The various components of the internal support structure 50 (e.g., ribs 62, truss structure 53, span-wise strip or spar members 51, and so forth) may be formed from any suitable structural material, including metals (e.g., steel, aluminum, titanium, and their alloys or combinations thereof) or composites (e.g., GFRP, CFRP, natural composites, and sandwich composites (manufactured by hand lay-up or other methods). The materials may include a combination of metals and composites (including natural composites such as wood, and the like).
Referring generally to FIGS. 8 through 13, a plurality of the support members defining the internal support structure 50 include a longitudinally extending recess or slot 82 defined in the outer surface 64 thereof. These slots 82 have a particular profile designed for engaging receipt of a longitudinally extending insert member 84, as described in greater detail below.

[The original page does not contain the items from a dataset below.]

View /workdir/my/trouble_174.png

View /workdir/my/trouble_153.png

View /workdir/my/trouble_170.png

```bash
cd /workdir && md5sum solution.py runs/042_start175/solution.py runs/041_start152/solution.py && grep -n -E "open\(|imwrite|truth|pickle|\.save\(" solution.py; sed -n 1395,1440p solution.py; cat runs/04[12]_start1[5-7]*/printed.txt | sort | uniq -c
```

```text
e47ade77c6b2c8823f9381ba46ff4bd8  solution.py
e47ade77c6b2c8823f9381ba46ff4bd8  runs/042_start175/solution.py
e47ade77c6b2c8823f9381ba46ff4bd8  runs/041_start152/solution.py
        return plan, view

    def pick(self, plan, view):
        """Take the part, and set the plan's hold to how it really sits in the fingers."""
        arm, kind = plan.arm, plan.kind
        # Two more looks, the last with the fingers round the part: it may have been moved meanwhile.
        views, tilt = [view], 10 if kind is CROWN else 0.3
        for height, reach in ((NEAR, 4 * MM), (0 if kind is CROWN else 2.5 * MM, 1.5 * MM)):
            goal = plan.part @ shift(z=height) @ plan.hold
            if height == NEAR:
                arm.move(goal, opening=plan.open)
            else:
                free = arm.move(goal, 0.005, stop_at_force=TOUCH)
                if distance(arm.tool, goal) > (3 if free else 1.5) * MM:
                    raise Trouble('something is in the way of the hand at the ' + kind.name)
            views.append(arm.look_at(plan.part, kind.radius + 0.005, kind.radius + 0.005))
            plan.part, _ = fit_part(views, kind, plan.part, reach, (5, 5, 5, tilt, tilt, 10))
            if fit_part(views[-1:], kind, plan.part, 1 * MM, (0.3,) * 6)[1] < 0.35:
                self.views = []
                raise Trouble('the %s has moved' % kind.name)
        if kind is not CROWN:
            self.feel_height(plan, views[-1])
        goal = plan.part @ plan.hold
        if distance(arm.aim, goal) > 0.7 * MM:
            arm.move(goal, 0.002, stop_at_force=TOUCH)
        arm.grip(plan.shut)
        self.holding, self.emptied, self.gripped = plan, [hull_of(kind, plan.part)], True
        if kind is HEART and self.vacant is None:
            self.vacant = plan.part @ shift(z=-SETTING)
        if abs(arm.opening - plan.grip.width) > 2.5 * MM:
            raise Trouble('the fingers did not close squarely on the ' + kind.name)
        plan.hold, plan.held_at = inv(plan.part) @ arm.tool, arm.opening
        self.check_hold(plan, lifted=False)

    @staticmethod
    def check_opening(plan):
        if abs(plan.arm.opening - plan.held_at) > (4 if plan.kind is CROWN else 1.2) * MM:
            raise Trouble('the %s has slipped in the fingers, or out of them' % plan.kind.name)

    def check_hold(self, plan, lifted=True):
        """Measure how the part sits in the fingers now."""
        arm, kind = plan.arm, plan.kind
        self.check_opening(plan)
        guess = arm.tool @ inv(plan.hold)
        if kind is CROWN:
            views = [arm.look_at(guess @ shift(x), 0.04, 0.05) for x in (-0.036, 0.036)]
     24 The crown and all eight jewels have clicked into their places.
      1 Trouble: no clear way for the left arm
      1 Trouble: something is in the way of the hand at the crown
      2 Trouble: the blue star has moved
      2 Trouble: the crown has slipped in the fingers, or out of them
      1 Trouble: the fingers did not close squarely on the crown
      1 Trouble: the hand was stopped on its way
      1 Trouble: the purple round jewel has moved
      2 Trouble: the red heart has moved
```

Referring to FIG. 5, a plurality of chord-wise oriented fabric strips 66 are affixed to the support members 76 (e.g., ribs 62, leading edge support member 61, trailing edge support member 63, etc.) in a tensioned state. In this configuration, the fabric strips 66 define an outer skin of the rotor blade 16, including the pressure side 22 and suction side 24. In the embodiment illustrated in FIG. 5, each of the individual fabric strips 66 spans between two adjacent ribs 62.
Referring to FIGS. 8 and 9, each strip 66 has opposite chord-wise edges 68 that are attached to the outer surface 64 of the respective ribs 62 via an insert member 84 engaged within a respective slot 82. The insert members 84 press the strips 66 into the slots 82, with the insert members 84 lockingly engaging within the slots 82 to prevent unintentional removal or loosening of the fabric strips 66. It should be appreciated that the fabric strips 66 may have a span-wise width (defined between the edges 68) so that the strips 66 span three or more of the ribs 62, or even along the entire span of the blade 16. For example, in the embodiment depicted in FIG. 6, the fabric strip 66 spans three of ribs 62. As depicted in FIG. 9, the fabric strips 66 may also be attached to the intermediate ribs 62 via insert members 84 and slots 82.
It should be appreciated that the slots 82 and insert members 84 may be variously configured within the scope and spirit of the invention. For example, referring to FIGS. 9 through 11, the slots 82 may have a keyed cross-sectional profile 92 with a head portion 96, a narrow shank portion 98, and a surface recess 97. The insert members 84 may have a correspondingly shaped profile with a head 90 that lockingly engages within the head portion 96, a narrow shank 88, and a base 86. Referring to FIGS. 10 and 11, the head 90 may conformable in that it compresses or collapses so that the insert member 84 can be pressed into the slot 82 from above, as indicated by the arrows in FIG. 10. For example, the head 90 may be formed form a compressible material, or may have a generally hollow interior that allows the head 90 to collapse at least to an extent the head 90 can be pushed into the head section 96 of the slot 82.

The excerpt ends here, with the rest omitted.